OSHA launches NEP on indoor, outdoor heat hazards

For the first time, the new National Emphasis Program (NEP)  https://www.osha.gov/sites/default/files/heat-nep-factsheet-en.pdf creates a nationwide enforcement mechanism to proactively inspect workplaces for heat-related hazards (outdoors and/or indoors) in general industry, maritime, construction, or agricultural operations.

OSHA plans to initiate programmed (pre-planned) inspections in over 70 high-risk industries in indoor and outdoor work settings when the National Weather Service has issued a heat warning or an advisory for a local area. Appendix A lists the affected industries. https://www.osha.gov/sites/default/files/enforcement/directives/CPL_03-00-024.pdf The NEP exempts farming operations with 10 or fewer employees, excluding farm employers’ family members, during the previous 12 months and no active temporary labor camp during the preceding 12 months. It became effective April 8, 2022 and will remain in effect for three years unless cancelled or extended.

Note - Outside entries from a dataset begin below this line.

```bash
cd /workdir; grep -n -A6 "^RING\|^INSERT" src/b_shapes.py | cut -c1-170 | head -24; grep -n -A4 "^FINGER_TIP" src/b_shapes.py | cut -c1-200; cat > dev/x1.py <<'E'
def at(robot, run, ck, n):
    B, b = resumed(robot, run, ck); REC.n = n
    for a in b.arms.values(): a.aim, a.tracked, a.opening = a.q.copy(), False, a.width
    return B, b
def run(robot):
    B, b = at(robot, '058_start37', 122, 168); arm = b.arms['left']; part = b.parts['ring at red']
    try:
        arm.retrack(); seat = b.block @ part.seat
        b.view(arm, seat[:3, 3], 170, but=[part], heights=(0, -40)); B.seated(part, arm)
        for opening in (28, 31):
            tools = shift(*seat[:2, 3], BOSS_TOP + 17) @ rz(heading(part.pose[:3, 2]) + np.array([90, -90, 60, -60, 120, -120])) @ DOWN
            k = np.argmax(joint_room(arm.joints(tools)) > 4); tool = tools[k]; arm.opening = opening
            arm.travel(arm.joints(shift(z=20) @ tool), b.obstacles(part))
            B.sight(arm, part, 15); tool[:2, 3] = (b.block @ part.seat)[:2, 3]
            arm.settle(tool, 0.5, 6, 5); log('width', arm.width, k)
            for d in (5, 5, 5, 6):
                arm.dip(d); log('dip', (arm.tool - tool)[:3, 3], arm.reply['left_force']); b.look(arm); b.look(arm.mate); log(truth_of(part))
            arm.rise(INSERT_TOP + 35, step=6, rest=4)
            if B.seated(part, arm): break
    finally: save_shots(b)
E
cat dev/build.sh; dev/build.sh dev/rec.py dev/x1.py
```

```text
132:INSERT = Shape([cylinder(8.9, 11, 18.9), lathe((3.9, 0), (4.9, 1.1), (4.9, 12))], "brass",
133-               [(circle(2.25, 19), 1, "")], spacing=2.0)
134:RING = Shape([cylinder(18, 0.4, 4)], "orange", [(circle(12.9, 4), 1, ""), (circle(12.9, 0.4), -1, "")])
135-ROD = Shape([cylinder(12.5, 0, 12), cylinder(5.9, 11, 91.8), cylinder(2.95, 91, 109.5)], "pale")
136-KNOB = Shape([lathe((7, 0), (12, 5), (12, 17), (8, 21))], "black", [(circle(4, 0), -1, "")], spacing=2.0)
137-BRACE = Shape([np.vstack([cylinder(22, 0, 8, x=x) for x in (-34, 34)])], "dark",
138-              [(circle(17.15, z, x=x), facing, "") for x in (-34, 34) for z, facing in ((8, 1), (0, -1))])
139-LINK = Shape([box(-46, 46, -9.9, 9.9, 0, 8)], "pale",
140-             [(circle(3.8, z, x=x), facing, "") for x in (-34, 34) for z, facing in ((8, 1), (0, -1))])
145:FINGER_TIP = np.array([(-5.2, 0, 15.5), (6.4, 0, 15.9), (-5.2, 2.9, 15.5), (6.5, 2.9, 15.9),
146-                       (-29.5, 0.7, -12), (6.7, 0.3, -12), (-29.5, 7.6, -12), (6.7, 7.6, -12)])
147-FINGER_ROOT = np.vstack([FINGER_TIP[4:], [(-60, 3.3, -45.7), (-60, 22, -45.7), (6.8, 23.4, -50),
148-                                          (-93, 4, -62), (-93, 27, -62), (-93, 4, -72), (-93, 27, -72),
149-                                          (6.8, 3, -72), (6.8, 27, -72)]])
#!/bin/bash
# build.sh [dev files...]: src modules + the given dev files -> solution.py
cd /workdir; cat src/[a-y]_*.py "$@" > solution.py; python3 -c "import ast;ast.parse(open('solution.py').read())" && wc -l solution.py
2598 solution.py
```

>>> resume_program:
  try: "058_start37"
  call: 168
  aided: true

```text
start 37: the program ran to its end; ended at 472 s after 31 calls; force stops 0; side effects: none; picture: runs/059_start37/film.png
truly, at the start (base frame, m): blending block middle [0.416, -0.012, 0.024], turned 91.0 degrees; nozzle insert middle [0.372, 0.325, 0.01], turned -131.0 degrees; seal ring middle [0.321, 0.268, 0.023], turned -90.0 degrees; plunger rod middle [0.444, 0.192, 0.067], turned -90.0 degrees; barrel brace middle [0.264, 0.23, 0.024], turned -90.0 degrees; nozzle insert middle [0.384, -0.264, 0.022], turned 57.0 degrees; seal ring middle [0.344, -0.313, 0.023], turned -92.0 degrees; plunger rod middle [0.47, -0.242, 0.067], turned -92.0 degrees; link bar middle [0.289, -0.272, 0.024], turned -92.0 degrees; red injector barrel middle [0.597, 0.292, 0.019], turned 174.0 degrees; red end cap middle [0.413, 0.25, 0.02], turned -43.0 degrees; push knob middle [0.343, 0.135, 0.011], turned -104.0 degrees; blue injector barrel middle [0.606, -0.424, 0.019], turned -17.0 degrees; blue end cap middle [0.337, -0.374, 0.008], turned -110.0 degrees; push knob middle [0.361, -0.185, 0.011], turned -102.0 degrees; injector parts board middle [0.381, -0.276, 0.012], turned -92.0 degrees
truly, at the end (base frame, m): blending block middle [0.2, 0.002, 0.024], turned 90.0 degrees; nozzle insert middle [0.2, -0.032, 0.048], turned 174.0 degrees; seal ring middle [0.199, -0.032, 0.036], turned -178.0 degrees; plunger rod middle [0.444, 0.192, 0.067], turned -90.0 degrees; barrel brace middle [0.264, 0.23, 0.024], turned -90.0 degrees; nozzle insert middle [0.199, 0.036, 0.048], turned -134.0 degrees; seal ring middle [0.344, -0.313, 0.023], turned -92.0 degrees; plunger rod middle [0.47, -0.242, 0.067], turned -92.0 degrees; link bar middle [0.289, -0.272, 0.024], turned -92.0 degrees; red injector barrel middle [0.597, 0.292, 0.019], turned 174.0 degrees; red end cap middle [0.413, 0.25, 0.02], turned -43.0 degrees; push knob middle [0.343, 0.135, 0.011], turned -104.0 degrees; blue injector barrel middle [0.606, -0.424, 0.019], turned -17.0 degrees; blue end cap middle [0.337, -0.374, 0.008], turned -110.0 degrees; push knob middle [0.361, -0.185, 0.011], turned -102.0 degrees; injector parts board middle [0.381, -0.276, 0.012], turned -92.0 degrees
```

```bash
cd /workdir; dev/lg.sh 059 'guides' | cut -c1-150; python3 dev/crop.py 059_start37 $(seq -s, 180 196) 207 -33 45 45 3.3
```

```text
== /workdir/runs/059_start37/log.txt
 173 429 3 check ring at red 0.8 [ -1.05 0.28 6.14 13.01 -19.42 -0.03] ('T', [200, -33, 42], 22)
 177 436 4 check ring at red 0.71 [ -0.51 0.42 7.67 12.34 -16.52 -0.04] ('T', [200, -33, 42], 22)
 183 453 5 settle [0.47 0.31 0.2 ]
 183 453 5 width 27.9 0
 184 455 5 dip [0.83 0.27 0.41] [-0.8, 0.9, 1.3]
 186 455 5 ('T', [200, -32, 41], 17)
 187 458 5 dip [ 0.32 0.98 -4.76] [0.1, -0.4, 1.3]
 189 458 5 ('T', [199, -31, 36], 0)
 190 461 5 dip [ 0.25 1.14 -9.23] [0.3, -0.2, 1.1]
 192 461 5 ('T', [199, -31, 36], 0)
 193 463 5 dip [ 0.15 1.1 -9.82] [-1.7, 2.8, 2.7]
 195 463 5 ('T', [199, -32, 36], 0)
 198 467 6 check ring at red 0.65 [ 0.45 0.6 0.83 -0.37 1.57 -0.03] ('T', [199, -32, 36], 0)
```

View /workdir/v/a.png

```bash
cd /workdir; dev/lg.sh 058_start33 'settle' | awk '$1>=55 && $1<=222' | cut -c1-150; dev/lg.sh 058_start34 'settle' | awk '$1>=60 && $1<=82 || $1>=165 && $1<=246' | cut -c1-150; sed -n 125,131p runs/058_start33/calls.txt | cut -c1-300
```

Inspectors will also “look for and address heat hazards during inspections, regardless of whether the industry is targeted in the NEP,” and if heat hazards are identified open a separate, heat-related inspection. On days when the heat index is 80 degrees Fahrenheit or higher, OSHA inspectors and compliance assistance specialists will engage in outreach and technical assistance to help employers keep workers safe on the job.

A NEP is a temporary program that focuses OSHA’s resources on particular hazards and high-hazard industries. In October, OSHA published a proposal to create a permanent safety standard for hazards stemming from heat-related injuries and illnesses. Under the NEP, OSHA’s primary enforcement mechanism remains the General Duty Clause. However, several other standards may be applicable, including use of personal protective equipment, sanitation (potable water), medical services and first aid, and recordkeeping.

During a heat-related inspection, CSHOs will:

  • Review employers’ OSHA 300 injury and illness logs and 301 incident reports for entries indicating heat-related illnesses.
  • Review any records of heat-related emergency room visits and/or ambulance transport even if in-patient hospitalization did not occur.
  • Determine if the employer has a heat illness and injury program.
  • Interview workers, including both new employees and any employees who have recently returned to work, for symptoms of dehydration, dizziness, fainting, headache, or other conditions that may indicate heat-related illnesses.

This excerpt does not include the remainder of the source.